IMPACTS OF THE CRISIS ON SUBNATIONAL GOVERNMENT FINANCE: The pandemic sharply decreased Ukrainian subnational revenue between 2019 and 2020 (23.6%), which reflects a drop in grants and subsidies (-43.7%), followed by a decline in fees and revenue from assets. This resulted from the quarantine and restrictive measures implemented in 2020. By contrast, subnational tax revenue was more resilient due to robust PIT and solid property tax, the latter being less dependent on the economic cycle. The robustness of the PIT, despite adverse economic conditions, relied on the increase of the average minimum wage (by 15%) and of the average wage (10%) between 2019 and 2020.

On the expenditure side, overall subnational spending decreased in 2020. This resulted from the closure of facilities and the cancellation of events during quarantine. It also resulted from the recent amendments in the financing models of social protection and healthcare (see above), which compensated for the one-off spending items linked to the crisis. The pandemic also changed the structure of subnational expenditure in 2020, with an increased share of salary expenditure in the public sector and a reduced portion of goods and services.

Subnational debt increased in 2020 as a result of higher local deficits. The high percentage change of debt between 2019 and 2020 (almost 60%) is also explained by the initial low level of debt at the subnational level, as well as inflation. This growth was financed by loans and additional issuance of bonds. However, the share of subnational debt in total public debt decreased due to higher level of public debt to finance the pandemic.

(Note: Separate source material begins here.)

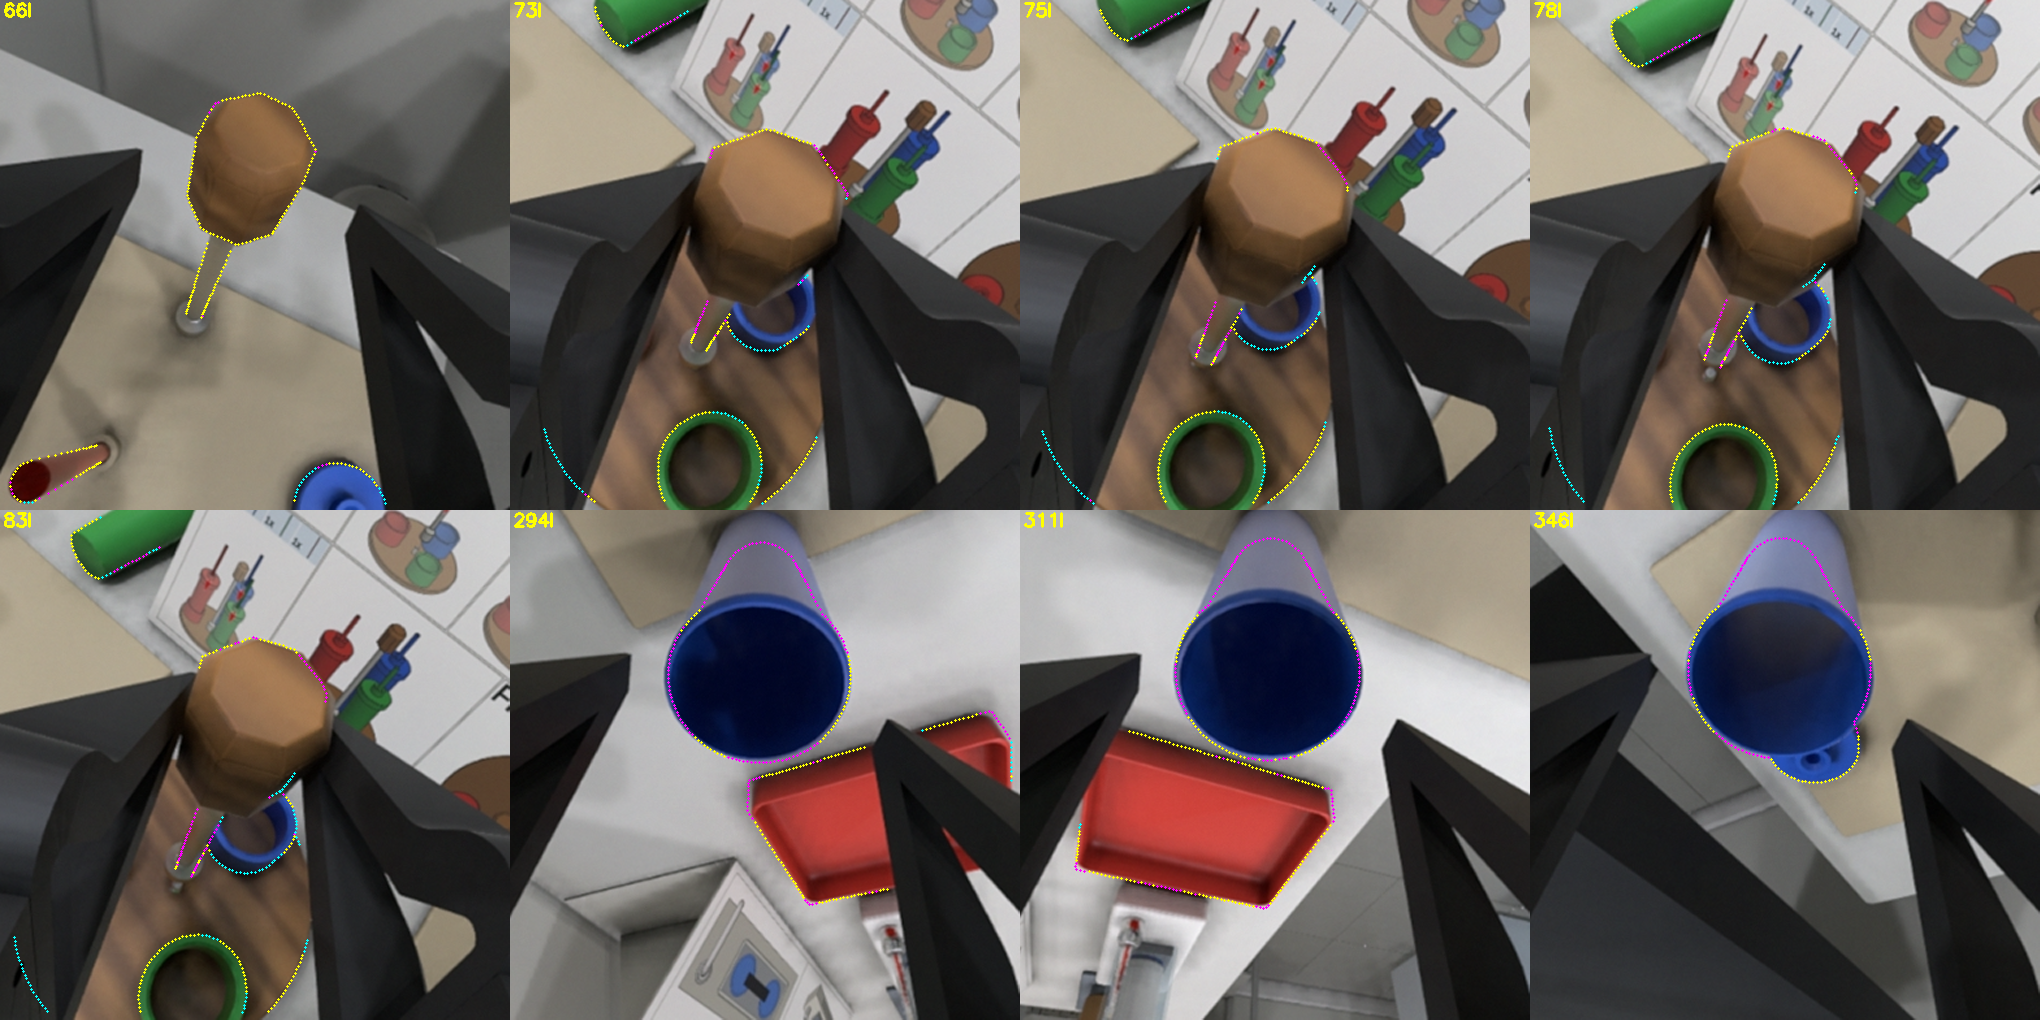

ECONOMIC AND SOCIAL STIMULUS PLANS: The ”Ukraine National Economic Strategy 2030” has several priorities: (i) increasing investment, (ii) developing PPPs, (iii) modernising and transforming coal regions, and (iv) improving digitalisation as a means of fighting corruption. In addition to this national plan, the country signed a Stand-By Agreement with the IMF in June 2020 in order to help subnational governments address the effects of the pandemic and to help sustain their recovery. The IMF approved a USD 700 million disbursement of the agreement in November 2021 and its extension to June 2022. The IMF reforms notably include fiscal consolidation and tax reforms, a better regulatory framework for private investment and improvement in the governance of state-owned enterprises (SOEs). The World Bank also provided USD 2.3 billion to support public budget and investment projects during the pandemic. A first EUR 350 million Development Policy Loan (DPL) was approved in June 2020 to support a land reform and promote public investment in land. A second USD 300 million DPL was approved in June 2020 to further mitigate the consequences of the crisis.